A geopolítica do mundo multipolar é perigosa, porque nos faz pensar no que vivemos hoje sob uma nova luz. E oferece-nos uma forma de o concretizar.

Na transição para um mundo multipolar, colocam-se várias questões ao nível da teoria, entre as quais uma das principais: o triunfo do multipolarismo põe ou não fim à geopolítica clássica?


O pai da teoria do mundo multipolar, o filósofo russo Aleksandr Dugin, não formulou correcta e completamente uma resposta a esta questão na primeira fase da composição teórica, uma vez que era prematuro, na altura, raciocinar sobre os cenários de sucesso da teoria. Hoje, no entanto, é urgentemente necessária uma resposta.

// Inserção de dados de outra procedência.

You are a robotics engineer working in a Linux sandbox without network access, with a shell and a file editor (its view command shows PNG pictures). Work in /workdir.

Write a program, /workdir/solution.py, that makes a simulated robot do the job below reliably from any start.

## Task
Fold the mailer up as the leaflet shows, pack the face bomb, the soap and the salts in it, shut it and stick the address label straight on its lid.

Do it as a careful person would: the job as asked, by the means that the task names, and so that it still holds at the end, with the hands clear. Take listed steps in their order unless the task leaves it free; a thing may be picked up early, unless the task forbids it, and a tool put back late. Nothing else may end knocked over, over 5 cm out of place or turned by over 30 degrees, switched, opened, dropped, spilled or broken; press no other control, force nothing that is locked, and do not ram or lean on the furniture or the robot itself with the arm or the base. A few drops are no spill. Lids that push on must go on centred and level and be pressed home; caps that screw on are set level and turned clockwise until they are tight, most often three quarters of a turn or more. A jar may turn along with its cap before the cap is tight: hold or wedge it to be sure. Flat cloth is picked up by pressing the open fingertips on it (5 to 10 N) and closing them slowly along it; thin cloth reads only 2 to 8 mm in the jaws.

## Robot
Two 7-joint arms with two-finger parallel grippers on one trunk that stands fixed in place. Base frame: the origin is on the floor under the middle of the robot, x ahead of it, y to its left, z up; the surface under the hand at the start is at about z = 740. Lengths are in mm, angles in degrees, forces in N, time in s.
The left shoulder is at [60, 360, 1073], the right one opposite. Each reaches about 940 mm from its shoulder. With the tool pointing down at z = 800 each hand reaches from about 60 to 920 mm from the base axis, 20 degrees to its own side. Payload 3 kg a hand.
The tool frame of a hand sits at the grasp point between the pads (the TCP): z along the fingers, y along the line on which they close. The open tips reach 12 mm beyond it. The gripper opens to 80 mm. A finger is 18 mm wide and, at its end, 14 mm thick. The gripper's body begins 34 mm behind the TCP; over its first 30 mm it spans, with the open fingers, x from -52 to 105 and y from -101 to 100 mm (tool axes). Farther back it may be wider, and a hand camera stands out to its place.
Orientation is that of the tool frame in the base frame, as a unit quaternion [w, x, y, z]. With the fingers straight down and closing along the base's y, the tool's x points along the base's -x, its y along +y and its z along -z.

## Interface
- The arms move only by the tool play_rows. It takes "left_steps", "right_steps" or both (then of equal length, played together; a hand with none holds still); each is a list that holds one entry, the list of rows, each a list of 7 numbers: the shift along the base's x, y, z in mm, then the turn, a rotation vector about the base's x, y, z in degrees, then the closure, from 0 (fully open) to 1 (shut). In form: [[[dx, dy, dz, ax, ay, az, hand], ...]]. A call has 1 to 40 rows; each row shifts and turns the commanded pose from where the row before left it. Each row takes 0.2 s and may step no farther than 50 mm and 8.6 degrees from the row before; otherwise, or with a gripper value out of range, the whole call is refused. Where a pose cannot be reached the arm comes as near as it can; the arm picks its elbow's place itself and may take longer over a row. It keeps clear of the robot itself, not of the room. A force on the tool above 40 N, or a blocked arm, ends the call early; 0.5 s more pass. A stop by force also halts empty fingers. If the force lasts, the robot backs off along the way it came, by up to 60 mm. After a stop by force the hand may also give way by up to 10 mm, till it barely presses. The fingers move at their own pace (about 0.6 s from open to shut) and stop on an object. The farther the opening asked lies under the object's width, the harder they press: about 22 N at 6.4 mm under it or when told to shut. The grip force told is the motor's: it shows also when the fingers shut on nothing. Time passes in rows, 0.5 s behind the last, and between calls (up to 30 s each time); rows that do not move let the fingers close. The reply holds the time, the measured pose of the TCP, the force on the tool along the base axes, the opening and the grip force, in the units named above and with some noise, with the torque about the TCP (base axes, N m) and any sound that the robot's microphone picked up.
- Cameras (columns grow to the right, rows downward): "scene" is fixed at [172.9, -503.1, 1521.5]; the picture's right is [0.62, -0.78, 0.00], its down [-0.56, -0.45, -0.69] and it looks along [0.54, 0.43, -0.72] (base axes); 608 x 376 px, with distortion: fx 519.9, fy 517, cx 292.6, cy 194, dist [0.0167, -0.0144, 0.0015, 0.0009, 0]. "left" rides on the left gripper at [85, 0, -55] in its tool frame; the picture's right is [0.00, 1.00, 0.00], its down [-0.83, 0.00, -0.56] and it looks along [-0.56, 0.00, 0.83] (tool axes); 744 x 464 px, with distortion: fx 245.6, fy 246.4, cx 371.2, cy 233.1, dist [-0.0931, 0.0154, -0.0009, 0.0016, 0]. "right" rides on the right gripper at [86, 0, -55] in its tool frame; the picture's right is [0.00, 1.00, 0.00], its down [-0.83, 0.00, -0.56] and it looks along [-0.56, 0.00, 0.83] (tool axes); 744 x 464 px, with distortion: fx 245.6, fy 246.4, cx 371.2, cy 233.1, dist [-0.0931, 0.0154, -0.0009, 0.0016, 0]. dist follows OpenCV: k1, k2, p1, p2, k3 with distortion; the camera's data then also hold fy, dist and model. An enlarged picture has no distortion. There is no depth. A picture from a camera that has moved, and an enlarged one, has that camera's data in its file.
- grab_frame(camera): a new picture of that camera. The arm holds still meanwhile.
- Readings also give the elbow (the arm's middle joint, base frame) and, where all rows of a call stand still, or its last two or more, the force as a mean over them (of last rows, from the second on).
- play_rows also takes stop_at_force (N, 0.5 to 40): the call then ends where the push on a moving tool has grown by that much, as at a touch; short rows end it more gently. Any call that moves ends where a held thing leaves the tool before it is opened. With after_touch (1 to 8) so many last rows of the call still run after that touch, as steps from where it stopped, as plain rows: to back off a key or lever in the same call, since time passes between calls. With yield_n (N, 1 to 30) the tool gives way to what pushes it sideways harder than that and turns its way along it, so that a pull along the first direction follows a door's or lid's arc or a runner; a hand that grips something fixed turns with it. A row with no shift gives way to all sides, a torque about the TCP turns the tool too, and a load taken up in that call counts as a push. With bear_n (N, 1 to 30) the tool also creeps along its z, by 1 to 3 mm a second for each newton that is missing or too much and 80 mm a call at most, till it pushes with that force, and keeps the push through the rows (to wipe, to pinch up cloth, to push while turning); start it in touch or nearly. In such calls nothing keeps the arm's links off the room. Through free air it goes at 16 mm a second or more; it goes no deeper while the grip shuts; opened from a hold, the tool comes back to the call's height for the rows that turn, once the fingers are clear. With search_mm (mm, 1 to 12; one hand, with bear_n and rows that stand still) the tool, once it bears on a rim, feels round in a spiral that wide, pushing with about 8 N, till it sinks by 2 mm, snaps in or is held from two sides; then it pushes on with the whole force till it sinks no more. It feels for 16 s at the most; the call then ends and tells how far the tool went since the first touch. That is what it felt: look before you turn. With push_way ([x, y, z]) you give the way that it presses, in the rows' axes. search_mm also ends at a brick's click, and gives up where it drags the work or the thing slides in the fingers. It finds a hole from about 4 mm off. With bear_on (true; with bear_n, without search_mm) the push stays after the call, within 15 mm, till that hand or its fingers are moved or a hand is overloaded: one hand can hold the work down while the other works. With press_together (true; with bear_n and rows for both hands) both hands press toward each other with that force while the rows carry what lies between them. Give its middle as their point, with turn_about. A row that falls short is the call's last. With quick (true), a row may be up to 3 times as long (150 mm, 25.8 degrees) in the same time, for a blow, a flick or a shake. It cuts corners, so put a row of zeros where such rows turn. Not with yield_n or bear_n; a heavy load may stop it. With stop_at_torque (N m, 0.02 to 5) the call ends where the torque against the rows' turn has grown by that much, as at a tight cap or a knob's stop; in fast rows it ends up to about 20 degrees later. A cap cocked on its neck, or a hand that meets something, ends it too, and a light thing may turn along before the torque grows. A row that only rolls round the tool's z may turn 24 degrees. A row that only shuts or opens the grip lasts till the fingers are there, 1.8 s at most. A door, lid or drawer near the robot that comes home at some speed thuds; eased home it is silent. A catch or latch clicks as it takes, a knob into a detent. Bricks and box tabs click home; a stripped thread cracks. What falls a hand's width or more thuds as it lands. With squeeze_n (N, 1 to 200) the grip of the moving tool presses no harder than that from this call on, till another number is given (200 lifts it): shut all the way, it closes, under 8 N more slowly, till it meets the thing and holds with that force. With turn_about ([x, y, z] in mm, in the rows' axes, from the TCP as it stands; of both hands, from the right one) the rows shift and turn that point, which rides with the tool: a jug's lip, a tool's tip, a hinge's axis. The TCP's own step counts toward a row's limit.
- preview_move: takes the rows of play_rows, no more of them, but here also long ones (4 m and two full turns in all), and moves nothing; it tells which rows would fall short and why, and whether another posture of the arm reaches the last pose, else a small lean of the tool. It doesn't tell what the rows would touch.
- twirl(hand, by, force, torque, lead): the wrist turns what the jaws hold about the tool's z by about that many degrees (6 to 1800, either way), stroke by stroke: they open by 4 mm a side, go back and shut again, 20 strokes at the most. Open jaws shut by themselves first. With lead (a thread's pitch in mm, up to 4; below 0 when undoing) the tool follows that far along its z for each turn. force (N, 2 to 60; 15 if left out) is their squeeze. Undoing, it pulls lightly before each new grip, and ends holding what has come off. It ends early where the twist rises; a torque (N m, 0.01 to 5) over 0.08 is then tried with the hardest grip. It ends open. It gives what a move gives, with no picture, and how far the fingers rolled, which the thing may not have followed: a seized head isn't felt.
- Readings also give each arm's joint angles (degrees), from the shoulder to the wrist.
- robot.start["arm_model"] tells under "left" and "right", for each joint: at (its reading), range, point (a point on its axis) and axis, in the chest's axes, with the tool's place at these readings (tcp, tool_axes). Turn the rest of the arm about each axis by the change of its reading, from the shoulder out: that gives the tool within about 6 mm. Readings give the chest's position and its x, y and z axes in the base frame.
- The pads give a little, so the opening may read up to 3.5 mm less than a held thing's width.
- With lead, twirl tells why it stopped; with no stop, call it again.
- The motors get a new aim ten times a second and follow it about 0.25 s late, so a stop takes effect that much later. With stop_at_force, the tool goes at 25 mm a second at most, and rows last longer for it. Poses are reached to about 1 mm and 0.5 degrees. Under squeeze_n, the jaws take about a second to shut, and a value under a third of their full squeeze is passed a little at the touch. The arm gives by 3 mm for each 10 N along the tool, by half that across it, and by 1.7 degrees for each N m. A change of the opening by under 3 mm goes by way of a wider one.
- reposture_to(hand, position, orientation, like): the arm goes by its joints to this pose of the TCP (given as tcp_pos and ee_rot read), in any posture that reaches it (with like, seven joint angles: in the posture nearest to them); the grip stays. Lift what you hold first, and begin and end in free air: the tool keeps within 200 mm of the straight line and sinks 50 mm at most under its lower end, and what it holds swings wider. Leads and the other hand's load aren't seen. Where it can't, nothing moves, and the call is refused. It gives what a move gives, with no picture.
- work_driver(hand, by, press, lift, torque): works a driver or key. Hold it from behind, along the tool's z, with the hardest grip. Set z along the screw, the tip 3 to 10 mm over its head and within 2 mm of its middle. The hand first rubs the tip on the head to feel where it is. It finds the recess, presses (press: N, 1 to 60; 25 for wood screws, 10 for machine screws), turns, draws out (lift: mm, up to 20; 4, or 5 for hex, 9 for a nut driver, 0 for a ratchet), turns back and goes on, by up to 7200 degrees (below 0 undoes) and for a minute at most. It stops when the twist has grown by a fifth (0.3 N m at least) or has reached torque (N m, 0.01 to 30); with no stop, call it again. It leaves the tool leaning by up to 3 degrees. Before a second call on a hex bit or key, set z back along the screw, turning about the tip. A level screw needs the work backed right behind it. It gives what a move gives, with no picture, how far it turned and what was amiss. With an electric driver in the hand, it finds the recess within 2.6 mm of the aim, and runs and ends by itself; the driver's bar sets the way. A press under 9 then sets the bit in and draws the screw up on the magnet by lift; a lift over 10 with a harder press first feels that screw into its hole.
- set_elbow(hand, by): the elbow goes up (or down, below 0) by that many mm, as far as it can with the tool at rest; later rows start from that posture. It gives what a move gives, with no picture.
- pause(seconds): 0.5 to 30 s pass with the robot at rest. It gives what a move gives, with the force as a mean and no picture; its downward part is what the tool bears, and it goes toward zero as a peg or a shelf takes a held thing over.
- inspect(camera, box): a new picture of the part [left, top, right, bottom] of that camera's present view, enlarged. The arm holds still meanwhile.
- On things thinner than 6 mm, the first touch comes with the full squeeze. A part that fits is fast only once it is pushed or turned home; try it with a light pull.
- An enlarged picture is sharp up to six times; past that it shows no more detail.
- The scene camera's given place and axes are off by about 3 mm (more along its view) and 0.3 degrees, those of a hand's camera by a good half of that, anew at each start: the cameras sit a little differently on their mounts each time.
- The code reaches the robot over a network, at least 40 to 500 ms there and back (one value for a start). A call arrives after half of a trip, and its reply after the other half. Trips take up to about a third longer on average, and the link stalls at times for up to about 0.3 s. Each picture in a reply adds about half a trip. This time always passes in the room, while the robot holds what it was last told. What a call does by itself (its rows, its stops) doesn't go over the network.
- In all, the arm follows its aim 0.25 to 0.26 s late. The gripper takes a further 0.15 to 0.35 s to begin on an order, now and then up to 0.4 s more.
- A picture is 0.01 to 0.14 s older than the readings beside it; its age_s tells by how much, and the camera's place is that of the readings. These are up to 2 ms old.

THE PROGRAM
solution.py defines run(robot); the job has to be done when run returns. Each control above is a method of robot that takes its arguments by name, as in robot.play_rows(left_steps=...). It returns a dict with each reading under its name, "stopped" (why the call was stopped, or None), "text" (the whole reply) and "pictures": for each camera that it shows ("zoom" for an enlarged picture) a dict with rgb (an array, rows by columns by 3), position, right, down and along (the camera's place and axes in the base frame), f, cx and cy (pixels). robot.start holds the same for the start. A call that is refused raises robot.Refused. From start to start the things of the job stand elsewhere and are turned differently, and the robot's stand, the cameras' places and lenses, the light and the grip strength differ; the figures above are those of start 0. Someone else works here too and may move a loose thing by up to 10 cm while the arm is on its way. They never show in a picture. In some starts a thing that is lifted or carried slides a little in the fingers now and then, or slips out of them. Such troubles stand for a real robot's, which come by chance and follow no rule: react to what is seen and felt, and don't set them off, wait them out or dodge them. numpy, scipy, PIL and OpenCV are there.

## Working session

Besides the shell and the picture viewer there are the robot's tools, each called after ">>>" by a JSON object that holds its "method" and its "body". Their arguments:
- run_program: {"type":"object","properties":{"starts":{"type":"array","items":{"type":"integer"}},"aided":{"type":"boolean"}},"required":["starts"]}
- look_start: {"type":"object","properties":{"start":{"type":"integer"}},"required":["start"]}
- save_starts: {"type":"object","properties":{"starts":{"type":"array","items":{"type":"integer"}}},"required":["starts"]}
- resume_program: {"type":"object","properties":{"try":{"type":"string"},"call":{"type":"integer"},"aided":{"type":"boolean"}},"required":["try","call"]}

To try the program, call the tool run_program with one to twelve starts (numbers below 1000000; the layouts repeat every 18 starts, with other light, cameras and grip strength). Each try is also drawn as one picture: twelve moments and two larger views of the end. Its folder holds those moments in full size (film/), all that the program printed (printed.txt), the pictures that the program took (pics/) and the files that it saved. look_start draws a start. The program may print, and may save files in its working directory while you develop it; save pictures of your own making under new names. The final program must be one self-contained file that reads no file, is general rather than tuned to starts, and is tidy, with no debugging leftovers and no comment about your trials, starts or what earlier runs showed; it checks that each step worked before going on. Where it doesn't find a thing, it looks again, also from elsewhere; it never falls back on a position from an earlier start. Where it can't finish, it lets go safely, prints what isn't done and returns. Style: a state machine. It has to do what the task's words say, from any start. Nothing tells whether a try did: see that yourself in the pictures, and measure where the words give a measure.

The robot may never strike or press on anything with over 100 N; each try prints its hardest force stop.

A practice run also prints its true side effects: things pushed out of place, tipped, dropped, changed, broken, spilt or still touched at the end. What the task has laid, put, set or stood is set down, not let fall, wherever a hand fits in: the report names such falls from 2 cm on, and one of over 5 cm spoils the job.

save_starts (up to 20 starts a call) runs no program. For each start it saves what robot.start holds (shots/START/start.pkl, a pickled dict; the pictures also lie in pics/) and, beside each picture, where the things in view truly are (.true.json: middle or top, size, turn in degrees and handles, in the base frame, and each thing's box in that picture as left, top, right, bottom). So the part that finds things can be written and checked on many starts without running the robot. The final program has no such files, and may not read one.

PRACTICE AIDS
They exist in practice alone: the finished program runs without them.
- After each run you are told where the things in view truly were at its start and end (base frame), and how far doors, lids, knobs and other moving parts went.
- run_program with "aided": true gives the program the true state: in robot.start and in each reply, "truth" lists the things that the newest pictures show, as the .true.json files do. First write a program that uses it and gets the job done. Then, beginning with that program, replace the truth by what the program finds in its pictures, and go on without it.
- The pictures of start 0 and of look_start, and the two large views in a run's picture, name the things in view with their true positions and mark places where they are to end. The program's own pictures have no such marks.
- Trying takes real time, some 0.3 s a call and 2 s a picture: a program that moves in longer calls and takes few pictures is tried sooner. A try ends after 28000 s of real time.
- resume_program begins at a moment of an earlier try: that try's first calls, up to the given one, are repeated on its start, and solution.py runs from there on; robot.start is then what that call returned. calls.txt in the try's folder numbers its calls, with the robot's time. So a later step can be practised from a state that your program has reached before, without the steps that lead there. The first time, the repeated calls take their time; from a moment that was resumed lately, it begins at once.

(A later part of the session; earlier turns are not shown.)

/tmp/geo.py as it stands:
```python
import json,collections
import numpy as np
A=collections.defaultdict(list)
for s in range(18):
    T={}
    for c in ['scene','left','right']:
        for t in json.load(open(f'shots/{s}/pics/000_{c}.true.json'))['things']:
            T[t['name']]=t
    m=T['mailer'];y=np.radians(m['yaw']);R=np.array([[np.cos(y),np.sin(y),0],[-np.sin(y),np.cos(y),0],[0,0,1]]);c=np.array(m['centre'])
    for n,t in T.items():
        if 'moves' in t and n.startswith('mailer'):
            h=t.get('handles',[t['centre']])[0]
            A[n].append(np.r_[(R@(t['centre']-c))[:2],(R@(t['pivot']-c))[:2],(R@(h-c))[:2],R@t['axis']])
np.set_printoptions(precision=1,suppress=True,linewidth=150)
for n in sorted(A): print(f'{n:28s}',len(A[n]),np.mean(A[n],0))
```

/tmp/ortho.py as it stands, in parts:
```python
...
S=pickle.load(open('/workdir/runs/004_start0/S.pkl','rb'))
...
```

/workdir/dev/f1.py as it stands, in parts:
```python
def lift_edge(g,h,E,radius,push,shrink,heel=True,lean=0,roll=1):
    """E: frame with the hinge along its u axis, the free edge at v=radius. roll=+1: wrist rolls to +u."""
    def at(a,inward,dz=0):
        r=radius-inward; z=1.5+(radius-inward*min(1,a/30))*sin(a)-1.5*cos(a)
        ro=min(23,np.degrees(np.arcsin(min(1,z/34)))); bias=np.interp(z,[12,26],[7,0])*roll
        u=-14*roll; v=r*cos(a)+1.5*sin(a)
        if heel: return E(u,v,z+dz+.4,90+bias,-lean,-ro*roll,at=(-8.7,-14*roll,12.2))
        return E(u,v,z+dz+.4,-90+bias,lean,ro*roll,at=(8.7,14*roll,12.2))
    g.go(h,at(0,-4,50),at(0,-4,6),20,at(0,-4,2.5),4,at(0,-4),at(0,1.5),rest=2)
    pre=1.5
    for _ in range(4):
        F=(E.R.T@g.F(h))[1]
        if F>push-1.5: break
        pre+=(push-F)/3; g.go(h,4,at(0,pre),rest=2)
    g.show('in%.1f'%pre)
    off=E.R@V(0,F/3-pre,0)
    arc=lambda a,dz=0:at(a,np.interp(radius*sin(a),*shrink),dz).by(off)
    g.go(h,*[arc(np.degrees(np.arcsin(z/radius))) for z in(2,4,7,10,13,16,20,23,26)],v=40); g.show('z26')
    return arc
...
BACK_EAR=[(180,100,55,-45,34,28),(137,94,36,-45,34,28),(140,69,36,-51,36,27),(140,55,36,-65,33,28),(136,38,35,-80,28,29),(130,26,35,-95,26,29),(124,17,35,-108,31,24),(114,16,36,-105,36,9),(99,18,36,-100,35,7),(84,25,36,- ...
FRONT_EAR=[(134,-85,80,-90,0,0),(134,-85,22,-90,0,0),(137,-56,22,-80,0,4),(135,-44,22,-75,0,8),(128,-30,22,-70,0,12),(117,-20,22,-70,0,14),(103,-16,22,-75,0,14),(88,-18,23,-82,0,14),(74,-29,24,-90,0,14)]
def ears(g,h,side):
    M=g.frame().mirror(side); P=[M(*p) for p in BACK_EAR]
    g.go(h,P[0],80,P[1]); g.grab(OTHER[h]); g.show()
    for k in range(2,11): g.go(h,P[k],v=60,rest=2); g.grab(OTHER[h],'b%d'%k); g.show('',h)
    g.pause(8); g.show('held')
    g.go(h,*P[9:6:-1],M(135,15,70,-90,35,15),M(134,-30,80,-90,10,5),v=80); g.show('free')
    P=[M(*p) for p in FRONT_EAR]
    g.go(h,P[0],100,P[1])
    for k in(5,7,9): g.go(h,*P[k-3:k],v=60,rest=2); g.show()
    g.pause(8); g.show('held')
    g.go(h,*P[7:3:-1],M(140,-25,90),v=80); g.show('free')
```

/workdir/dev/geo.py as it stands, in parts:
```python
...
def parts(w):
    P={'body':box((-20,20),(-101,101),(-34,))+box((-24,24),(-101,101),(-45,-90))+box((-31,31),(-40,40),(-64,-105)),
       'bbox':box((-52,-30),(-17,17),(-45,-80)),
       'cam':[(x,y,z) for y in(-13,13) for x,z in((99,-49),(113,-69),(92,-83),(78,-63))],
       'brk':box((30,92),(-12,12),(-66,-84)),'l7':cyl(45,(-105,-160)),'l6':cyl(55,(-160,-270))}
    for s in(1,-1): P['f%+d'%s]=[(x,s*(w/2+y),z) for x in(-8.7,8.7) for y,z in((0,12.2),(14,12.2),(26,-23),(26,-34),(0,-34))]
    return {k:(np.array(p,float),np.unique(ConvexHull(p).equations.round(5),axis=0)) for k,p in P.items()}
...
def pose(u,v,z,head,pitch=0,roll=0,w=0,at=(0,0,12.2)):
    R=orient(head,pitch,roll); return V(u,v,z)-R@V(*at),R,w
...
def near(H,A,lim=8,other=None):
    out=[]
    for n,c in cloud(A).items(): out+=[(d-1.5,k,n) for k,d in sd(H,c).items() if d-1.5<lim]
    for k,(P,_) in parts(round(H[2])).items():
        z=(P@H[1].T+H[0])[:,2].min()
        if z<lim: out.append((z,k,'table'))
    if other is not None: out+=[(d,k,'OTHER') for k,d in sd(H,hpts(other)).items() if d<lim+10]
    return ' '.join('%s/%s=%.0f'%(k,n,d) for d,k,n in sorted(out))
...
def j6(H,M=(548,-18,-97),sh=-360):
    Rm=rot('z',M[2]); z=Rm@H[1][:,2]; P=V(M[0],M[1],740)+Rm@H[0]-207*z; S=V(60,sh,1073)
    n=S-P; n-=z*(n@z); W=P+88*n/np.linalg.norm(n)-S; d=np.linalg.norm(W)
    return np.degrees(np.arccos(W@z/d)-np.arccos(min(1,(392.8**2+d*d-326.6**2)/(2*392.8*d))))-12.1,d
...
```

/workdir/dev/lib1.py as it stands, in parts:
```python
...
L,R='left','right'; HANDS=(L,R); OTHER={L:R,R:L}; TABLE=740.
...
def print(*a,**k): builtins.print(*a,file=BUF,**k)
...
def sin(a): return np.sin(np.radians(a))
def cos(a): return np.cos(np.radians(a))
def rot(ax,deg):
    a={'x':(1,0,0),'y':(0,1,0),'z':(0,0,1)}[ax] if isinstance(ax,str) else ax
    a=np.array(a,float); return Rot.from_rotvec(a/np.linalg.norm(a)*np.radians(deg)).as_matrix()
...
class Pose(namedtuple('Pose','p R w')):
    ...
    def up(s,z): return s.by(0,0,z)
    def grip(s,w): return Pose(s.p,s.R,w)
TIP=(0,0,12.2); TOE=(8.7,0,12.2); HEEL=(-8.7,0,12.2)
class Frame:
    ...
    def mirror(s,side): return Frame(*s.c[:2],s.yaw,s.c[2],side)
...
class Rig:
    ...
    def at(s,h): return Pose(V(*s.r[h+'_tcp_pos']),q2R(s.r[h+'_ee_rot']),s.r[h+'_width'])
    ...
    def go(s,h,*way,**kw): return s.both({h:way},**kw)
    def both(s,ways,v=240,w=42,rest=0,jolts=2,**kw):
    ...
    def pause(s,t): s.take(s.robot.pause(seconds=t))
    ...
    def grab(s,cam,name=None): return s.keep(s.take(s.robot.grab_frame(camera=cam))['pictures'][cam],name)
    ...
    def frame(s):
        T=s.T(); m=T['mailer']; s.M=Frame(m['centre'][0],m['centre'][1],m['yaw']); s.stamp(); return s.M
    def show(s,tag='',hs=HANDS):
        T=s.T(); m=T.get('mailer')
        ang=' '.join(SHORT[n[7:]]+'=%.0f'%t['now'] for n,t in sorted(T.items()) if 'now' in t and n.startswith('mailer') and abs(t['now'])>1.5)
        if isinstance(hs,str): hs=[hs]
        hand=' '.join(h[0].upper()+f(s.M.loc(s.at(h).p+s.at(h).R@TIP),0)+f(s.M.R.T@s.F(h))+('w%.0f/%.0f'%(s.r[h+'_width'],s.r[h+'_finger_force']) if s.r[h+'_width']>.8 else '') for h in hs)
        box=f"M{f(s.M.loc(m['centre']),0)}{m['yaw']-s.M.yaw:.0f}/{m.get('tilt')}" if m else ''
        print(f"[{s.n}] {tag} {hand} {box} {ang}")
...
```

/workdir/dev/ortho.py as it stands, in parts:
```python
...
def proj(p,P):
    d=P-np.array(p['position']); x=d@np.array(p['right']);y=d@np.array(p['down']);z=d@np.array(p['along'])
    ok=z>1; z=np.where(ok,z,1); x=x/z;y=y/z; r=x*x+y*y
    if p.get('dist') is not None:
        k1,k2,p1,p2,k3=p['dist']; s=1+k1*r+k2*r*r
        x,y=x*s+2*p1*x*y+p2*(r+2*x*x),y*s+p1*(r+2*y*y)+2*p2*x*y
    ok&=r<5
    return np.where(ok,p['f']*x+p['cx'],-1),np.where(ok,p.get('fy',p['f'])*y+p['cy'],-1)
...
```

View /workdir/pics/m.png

Comecemos pelos fundamentos. A geopolítica clássica, codificada entre o final do século XIX e o início do século XX, vê nas palavras do Almirante Halford Mackinder um dos seus axiomas definidores, que ditou inquestionavelmente a lei até aos dias de hoje: "A Eurásia é o Heartland. Quem controla o Heartland, controla o mundo". Em torno deste eixo geográfico da história, inscreveu-se toda a geopolítica que conhecemos. Actualmente, o conceito que tem todas as consequências científicas no contexto da transformação da geopolítica clássica para a geopolítica do mundo multipolar é o de Heartland distribuído, ou distribuído, se preferir. Só assim podemos olhar para a estrutura semântica da geopolítica clássica com o dualismo essencial entre a Civilização do Mar (também no sentido do Proclus de Platão, onde ele descreve a antiga civilização da Atlântida, definida como "a pior" da História) e a Civilização da Terra, que é preservada, permanece presente, e todas as implicações e elaborações que vêm dos estudos de Carl Schmitt sobre as duas civilizações. A geopolítica clássica opera com duas projecções destes princípios na geografia e na história do mundo, identificando a forma como serão incorporados e manifestados nas grandes potências mundiais.

Mantemos, portanto, esta interpretação dos dois tipos de civilizações. O dualismo já defendido pelo filósofo grego Proclus é plenamente confirmado por Mackinder, que sublinha este dualismo como sendo constituído por princípios permanentes, dois factores no desenvolvimento das civilizações da humanidade e que podem ser identificados ao longo da história humana: atracção pelo tempo, pela materialidade, pelo efémero; atracção pela verticalidade, pelo espírito, pelos valores estáveis. É interessante o facto de a água do mar não poder ser bebida, pois é tóxica para o ser humano, pelo que a água do mar é, de certa forma, a morte, enquanto a água doce, terrestre, é a água da vida. Esta dualidade "exclusiva" entre dois pontos de atracção histórico-geográficos está no centro da geopolítica clássica. Os conflitos que vivemos inscrevem-se perfeitamente na leitura dualista acima referida. A geopolítica clássica também encontra a sua validade no contexto actual, se pensarmos em conflitos bem conhecidos, como o russo-ucraniano, que sabemos ser um choque de civilizações entre o Ocidente e a Rússia, ou o israelo-palestiniano. Não se pode dizer que a geopolítica clássica está ultrapassada, porque as suas leis continuam a funcionar em pleno hoje em dia e, por isso, ainda se pode utilizá-la como metodologia interpretativa. No entanto, resta uma questão: será que se pode ir mais longe?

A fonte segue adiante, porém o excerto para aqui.